Tuesday, September 30, 2008

Why do people do things to purposely hurt you?

So I had this friend and he has gone off the handle for the last time to me. He has been causing me problems for over two years. Not all of the memories that I have of him are bad, but honestly the good are begining to fade. We have stopped talking because being a friend with him is a vicious cycle. Every few months he decides that he is better for me than anyone else. I can't take it anymore. He has gone too far. He told me how I don't care and told me to count the friends that I lost. I have come to terms with that because if they were real friends they would be there no matter what. The main thing that ticks me off is he blames me for the lost friendship. It's all my fault according to him. He brought up stuff that he knows makes me feel like I'm not worth anything. That is not a friend. I deserve so much better. So I told him I'm sorry and I do care and I'm sorry that things turned out this way. Finally, I told him I was praying for him. So the next time he sends me a message I'm not going to open it. It makes me cry because he knows just the right buttons to push to get to me. I'm done with this little game of mental torture. I grew up he didn't.

ttfn :)

Tuesday, September 23, 2008

Does the ring finger on your left hand mean anything to you??

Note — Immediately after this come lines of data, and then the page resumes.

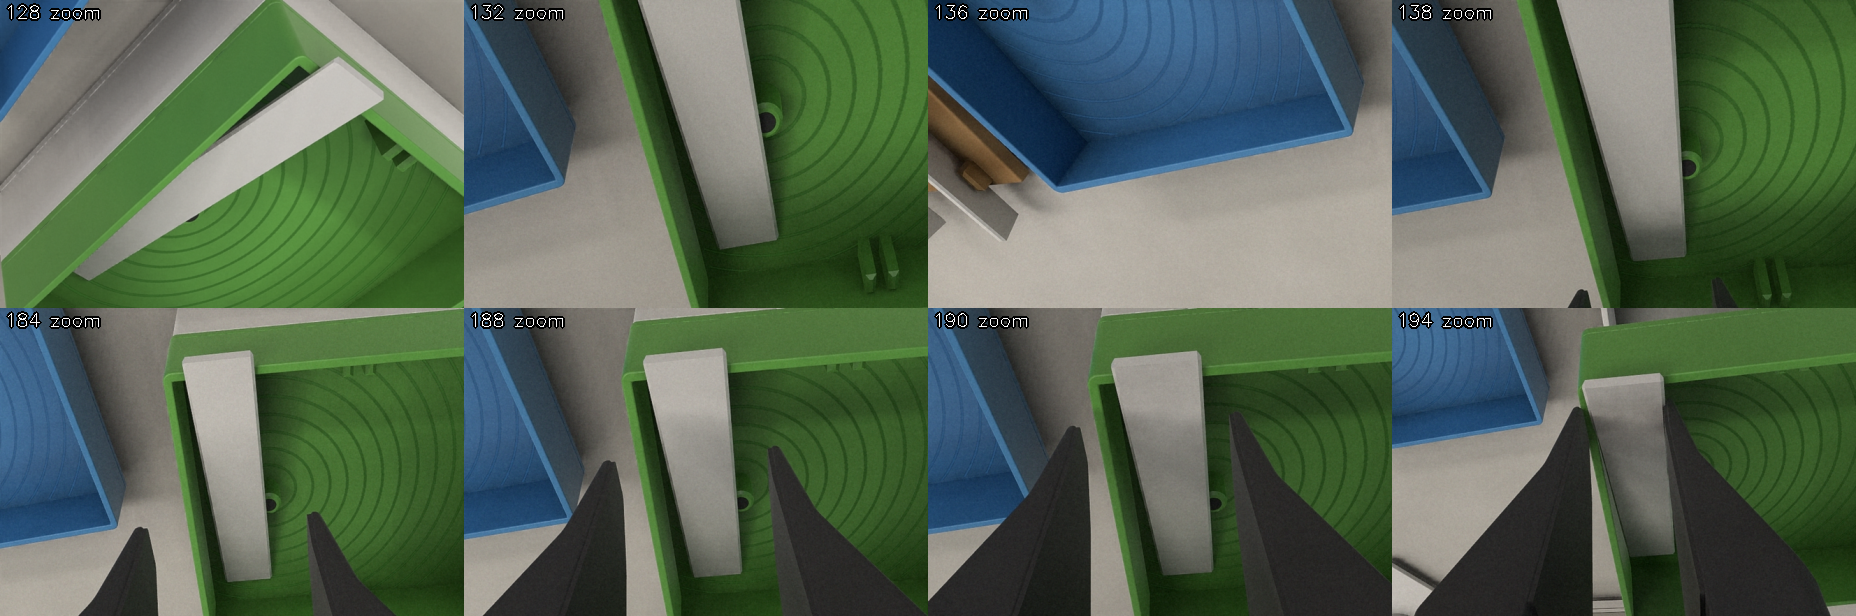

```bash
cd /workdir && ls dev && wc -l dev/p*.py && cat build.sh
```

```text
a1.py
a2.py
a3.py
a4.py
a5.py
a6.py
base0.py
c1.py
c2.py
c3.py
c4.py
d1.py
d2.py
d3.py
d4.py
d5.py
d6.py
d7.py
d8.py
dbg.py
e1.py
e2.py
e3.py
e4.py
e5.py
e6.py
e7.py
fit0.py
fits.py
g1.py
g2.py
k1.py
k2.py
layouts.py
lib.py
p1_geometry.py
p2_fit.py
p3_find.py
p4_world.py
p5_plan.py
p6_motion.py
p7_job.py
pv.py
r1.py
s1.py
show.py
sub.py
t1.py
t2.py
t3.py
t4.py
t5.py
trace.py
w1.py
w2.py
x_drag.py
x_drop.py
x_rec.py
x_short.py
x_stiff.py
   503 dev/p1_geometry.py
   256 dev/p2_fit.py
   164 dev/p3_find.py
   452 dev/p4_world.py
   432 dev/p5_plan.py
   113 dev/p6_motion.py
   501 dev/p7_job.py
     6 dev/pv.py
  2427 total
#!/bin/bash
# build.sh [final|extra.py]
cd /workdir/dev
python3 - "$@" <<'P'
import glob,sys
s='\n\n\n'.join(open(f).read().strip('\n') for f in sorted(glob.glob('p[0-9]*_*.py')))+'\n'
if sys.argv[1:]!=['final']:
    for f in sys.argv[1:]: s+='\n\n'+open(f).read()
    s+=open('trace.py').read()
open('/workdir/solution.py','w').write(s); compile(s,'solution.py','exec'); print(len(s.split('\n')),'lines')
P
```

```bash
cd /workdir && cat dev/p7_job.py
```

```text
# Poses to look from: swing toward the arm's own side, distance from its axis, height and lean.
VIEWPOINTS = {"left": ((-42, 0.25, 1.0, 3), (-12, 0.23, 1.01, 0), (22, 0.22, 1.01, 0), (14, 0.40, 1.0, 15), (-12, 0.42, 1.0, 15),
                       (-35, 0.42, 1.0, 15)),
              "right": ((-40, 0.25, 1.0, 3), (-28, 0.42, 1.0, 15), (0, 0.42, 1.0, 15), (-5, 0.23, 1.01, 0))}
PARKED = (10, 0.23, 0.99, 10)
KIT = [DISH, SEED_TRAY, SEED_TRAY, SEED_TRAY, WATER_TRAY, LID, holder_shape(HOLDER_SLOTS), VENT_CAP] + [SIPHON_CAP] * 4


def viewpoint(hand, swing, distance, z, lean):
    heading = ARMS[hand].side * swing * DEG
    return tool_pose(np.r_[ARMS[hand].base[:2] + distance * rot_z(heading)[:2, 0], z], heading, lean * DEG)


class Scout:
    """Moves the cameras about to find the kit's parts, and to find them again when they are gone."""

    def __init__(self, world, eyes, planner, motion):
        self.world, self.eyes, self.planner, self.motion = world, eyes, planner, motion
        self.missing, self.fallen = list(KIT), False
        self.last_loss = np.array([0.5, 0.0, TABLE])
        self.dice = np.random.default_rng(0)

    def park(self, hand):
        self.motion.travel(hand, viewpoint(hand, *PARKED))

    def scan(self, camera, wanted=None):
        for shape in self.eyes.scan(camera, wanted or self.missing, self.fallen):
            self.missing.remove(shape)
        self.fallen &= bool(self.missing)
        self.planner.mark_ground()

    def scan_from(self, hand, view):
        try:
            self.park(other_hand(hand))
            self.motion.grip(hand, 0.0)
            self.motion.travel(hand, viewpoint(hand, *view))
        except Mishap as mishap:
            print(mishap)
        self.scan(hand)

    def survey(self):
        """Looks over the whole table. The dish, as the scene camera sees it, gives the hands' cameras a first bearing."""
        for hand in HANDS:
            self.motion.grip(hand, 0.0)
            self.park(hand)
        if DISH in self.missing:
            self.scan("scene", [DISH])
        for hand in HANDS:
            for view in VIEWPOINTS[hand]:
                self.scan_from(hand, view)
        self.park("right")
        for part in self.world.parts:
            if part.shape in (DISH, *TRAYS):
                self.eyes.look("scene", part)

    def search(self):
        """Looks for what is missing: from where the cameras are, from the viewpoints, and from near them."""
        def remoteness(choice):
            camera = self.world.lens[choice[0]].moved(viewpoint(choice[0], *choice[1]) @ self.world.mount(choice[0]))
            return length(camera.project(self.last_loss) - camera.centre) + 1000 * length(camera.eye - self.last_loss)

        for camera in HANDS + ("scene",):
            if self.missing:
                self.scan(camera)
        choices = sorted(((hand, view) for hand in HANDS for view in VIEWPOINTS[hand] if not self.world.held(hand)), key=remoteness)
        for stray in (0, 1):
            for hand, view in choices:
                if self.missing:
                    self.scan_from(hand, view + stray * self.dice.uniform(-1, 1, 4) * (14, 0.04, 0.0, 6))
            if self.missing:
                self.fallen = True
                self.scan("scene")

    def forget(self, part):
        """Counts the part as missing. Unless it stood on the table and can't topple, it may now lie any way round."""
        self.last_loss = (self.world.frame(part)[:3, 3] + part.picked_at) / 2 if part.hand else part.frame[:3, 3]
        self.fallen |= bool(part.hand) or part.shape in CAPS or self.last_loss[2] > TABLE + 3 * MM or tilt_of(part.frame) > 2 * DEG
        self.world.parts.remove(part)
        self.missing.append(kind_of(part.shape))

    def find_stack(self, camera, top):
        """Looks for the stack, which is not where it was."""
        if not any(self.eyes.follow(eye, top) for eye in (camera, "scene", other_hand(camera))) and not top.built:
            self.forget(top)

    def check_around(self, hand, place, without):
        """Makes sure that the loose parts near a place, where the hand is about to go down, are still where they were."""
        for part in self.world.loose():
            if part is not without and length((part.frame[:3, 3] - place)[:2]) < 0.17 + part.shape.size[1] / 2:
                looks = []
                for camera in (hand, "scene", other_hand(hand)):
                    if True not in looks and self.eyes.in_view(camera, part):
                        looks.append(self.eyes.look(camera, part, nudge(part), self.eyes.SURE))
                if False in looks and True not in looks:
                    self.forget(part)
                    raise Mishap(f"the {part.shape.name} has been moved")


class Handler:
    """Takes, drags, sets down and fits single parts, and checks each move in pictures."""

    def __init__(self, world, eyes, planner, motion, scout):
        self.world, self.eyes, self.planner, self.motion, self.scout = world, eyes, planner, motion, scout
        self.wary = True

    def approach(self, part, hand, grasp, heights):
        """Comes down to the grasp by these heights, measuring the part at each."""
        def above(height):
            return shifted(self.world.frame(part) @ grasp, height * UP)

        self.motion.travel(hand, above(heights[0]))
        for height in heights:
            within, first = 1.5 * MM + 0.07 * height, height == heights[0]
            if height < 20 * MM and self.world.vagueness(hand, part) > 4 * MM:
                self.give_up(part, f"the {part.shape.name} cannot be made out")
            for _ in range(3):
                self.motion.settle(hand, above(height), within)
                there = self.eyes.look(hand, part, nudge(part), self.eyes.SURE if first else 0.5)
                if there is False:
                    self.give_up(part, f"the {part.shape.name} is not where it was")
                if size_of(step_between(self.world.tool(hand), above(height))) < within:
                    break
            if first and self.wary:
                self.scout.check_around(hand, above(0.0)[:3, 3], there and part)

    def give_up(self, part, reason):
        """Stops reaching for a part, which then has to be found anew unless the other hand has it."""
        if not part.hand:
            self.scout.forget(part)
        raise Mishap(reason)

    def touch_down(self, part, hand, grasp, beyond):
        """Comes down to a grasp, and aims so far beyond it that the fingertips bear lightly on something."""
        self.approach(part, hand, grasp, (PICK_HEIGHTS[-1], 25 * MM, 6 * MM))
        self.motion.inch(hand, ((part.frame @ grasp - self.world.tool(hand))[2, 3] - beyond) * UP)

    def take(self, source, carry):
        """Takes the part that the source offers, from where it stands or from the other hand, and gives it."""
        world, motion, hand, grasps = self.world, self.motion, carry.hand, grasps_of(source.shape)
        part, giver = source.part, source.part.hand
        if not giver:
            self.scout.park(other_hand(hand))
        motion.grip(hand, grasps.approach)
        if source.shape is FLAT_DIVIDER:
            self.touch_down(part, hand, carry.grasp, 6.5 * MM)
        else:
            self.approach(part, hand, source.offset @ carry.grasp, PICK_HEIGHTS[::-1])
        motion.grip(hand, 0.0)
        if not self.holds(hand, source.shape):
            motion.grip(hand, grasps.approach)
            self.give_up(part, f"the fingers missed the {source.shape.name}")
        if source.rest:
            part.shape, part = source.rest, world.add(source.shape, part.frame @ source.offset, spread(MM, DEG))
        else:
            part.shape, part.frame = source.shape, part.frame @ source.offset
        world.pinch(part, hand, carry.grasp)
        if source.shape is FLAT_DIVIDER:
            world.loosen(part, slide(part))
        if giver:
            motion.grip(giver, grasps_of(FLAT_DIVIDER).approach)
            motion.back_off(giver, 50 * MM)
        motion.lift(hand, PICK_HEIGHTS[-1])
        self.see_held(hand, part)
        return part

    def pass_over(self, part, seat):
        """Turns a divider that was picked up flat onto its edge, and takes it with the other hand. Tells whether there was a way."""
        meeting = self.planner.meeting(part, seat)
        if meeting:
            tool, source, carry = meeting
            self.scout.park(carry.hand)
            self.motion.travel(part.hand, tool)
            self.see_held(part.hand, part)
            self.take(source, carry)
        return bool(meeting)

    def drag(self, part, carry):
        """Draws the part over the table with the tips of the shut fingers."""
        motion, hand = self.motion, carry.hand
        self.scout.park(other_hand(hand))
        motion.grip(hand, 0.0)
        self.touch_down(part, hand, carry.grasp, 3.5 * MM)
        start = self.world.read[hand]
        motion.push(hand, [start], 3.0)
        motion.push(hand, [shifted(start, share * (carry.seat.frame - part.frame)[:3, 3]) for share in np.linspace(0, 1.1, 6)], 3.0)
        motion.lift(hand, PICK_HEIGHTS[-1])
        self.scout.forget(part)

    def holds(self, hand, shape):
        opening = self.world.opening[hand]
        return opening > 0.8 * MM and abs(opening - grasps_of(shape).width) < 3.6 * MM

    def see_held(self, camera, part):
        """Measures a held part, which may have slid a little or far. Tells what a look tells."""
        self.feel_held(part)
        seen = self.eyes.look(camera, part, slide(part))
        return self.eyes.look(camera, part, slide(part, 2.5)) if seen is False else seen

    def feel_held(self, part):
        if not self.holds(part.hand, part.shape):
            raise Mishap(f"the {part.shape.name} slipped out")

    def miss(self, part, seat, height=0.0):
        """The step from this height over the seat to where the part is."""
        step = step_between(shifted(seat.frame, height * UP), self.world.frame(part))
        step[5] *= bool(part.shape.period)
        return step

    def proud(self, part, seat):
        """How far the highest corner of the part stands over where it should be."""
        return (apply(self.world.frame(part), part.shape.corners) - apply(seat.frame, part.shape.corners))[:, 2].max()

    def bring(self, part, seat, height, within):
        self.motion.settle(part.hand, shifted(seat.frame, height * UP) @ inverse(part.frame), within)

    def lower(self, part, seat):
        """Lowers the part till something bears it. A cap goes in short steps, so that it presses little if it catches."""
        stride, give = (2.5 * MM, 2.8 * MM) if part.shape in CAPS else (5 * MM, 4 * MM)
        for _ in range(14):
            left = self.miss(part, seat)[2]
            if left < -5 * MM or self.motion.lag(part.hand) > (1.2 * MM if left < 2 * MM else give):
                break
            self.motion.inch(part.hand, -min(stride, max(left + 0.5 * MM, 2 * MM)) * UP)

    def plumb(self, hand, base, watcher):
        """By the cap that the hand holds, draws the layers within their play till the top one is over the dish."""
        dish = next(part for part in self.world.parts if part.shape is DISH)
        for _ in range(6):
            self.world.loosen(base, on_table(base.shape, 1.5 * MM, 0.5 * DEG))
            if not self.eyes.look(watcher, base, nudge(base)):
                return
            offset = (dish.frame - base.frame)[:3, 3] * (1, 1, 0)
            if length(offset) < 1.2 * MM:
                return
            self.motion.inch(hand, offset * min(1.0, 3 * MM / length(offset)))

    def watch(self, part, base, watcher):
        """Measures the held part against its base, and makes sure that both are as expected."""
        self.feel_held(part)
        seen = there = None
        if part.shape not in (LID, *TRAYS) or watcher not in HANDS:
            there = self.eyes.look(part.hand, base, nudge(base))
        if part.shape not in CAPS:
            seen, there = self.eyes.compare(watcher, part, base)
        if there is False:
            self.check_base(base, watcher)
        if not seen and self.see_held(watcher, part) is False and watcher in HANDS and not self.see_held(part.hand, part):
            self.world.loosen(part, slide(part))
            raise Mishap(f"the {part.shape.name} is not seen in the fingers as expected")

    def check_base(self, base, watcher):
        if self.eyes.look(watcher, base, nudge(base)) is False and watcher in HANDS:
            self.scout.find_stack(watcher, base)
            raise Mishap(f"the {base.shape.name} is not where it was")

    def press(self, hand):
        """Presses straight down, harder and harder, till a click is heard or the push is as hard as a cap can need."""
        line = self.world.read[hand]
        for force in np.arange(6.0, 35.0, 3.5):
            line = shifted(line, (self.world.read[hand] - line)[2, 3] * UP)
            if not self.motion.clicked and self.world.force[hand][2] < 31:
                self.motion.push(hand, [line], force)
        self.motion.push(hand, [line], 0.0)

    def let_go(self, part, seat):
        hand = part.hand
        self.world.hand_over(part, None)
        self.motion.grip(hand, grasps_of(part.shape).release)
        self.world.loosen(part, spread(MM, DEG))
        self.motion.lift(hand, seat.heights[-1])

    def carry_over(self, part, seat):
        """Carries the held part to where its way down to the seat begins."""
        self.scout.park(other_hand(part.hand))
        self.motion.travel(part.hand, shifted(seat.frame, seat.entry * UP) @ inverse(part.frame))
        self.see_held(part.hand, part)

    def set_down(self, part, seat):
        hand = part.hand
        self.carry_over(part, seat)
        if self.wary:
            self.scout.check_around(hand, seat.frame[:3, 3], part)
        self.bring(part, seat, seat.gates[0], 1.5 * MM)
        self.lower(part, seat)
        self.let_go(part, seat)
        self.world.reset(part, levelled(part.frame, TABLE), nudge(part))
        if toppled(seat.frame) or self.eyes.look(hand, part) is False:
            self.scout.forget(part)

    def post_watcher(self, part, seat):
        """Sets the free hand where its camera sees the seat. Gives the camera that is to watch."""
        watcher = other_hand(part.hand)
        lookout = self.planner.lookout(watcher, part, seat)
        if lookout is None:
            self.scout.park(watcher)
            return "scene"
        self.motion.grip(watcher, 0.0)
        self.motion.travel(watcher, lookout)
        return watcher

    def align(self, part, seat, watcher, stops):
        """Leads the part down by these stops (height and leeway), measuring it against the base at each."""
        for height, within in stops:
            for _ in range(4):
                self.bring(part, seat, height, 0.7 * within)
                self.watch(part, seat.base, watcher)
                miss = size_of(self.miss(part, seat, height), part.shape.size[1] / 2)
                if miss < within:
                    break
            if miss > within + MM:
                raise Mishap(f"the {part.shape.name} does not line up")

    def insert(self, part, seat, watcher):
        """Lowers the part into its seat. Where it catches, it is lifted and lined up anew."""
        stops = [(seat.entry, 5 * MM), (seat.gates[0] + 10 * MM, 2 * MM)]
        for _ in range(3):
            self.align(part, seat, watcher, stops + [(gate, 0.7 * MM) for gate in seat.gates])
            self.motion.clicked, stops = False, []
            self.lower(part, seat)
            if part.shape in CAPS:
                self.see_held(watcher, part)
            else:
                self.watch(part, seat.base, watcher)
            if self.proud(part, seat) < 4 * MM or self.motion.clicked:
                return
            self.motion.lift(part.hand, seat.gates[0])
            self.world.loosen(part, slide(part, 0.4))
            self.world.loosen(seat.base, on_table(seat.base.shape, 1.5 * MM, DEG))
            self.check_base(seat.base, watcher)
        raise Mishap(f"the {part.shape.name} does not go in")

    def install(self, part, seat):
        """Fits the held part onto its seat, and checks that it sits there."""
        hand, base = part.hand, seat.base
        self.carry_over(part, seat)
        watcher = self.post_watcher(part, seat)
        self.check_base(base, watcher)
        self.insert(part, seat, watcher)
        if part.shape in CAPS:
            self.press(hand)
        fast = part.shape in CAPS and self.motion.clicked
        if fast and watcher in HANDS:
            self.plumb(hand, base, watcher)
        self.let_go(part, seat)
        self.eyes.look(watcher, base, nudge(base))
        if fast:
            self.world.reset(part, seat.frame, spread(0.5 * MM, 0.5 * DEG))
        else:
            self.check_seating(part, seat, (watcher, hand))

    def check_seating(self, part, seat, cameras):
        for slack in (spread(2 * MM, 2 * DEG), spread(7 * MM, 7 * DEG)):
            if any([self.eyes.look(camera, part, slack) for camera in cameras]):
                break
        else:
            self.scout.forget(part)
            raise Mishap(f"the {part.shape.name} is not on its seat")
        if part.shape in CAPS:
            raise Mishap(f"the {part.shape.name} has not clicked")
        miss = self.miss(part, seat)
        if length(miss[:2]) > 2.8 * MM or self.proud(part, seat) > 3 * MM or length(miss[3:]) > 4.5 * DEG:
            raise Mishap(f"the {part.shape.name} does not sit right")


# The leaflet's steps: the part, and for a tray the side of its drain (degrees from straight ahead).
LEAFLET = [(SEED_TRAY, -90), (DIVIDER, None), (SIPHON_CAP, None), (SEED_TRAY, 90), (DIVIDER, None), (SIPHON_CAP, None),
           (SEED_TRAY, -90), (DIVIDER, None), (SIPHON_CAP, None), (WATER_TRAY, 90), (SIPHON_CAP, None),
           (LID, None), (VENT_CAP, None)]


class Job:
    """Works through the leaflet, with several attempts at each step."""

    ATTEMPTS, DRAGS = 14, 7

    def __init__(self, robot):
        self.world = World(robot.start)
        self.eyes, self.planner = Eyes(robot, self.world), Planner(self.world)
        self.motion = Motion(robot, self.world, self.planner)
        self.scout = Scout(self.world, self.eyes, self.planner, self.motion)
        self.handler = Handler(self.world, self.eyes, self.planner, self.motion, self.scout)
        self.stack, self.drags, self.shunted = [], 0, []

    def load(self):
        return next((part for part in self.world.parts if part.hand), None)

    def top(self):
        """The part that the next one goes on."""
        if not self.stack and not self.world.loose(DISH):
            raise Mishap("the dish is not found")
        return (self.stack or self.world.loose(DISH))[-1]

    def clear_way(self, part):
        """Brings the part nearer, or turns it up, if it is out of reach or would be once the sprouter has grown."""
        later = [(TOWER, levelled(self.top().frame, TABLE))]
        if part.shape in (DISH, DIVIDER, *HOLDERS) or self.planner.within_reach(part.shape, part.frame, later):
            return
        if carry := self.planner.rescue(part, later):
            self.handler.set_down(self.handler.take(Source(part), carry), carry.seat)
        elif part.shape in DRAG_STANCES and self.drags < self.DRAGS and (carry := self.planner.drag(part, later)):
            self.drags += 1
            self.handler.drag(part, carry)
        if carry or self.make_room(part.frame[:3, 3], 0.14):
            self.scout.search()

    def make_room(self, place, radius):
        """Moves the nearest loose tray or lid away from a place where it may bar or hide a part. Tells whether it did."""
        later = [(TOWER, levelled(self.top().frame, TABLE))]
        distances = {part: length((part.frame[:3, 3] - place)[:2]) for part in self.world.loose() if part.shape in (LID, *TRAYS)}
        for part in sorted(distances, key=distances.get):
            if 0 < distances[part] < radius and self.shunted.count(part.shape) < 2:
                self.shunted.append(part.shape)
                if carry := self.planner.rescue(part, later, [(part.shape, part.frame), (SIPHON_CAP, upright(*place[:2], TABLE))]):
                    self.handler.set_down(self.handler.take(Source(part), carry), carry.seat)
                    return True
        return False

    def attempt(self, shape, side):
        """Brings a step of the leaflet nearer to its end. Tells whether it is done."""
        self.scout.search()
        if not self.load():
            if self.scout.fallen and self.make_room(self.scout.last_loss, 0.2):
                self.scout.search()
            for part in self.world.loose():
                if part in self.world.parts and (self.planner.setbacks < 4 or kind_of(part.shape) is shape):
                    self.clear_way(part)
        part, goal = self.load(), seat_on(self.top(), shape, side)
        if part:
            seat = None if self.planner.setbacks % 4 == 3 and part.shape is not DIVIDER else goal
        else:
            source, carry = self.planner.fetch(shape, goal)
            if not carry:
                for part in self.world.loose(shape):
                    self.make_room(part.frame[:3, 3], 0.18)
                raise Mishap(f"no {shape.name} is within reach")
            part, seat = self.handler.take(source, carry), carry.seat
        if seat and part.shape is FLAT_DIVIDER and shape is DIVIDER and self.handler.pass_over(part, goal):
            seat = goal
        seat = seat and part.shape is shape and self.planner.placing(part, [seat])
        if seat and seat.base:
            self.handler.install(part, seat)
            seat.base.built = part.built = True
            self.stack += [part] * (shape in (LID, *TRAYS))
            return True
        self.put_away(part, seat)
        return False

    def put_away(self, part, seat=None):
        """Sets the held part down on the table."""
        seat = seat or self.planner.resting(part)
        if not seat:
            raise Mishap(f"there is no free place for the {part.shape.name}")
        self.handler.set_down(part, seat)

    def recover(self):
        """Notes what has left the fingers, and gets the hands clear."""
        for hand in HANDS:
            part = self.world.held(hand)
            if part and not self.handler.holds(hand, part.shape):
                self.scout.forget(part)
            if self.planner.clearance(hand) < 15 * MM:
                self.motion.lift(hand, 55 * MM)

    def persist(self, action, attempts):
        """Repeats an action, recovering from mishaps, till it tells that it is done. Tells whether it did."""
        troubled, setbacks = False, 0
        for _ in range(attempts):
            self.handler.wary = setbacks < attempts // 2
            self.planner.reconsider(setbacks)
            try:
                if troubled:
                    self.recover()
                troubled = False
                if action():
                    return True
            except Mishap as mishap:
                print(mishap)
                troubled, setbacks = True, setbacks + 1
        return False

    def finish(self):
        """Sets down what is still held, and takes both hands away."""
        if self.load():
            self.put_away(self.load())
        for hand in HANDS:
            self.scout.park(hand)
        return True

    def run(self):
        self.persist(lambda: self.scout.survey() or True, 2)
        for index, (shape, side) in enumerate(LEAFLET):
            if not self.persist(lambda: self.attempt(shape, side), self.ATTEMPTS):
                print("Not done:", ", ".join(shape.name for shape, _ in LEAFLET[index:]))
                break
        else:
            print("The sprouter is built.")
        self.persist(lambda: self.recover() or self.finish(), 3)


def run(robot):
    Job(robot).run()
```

It does to Taylor and I...

As of last Thursday, which was September 18, Dayne proposed to me at Island Park. We are getting married next year in July. I am so excited. I have almost everything done already. We have been talking about it for a long time actually. So I pretty much knew everything I wanted. I've been getting quite a bit of slack from quite a few people, but love is love. You know when you find that special someone. At least I did. We are going to live a wonderful life with plenty of ups and downs along the way. I want to live life to the fullest and he helps me do that. He's my Mr. Wonderful :)

ttfn :)

Tuesday, September 16, 2008

So Much To Do...

I have so much to do today, plus Dayne's sick. I have to send out invitations for my jewelry party next week, call a bunch of people, and take care of a sick kid. Tons of fun on my part. I can do it though no big deal. Oh yeah and I have to write my speech. I miss summer it was so much fun. I just hung out with Dayne and I didn't have nearly as much to do. We spent all day together all summer. It's pretty weird not to have him around. Now that he's sick I feel really bad because he took care of me when I was sick and now he has it. I took him to the doctor yesterday and he got a shot that made his arm numb. I just feel bad that he got sick from me. I miss him. Anyway....that's my blog.